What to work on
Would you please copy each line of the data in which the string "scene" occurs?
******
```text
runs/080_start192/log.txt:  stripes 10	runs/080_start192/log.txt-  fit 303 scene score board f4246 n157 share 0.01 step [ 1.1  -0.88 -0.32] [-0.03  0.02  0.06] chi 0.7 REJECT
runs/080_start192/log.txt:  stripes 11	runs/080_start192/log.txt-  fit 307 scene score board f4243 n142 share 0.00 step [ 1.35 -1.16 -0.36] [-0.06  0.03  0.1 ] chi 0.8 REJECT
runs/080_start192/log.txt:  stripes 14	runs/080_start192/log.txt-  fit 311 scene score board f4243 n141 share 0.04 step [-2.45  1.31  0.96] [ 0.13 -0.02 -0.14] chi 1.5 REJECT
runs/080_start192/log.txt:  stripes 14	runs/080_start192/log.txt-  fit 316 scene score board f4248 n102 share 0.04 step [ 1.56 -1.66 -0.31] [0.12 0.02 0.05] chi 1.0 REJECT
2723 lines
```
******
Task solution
runs/080_start192/log.txt:  stripes 10	runs/080_start192/log.txt-  fit 303 scene score board f4246 n157 share 0.01 step [ 1.1  -0.88 -0.32] [-0.03  0.02  0.06] chi 0.7 REJECT
runs/080_start192/log.txt:  stripes 11	runs/080_start192/log.txt-  fit 307 scene score board f4243 n142 share 0.00 step [ 1.35 -1.16 -0.36] [-0.06  0.03  0.1 ] chi 0.8 REJECT
runs/080_start192/log.txt:  stripes 14	runs/080_start192/log.txt-  fit 311 scene score board f4243 n141 share 0.04 step [-2.45  1.31  0.96] [ 0.13 -0.02 -0.14] chi 1.5 REJECT
runs/080_start192/log.txt:  stripes 14	runs/080_start192/log.txt-  fit 316 scene score board f4248 n102 share 0.04 step [ 1.56 -1.66 -0.31] [0.12 0.02 0.05] chi 1.0 REJECT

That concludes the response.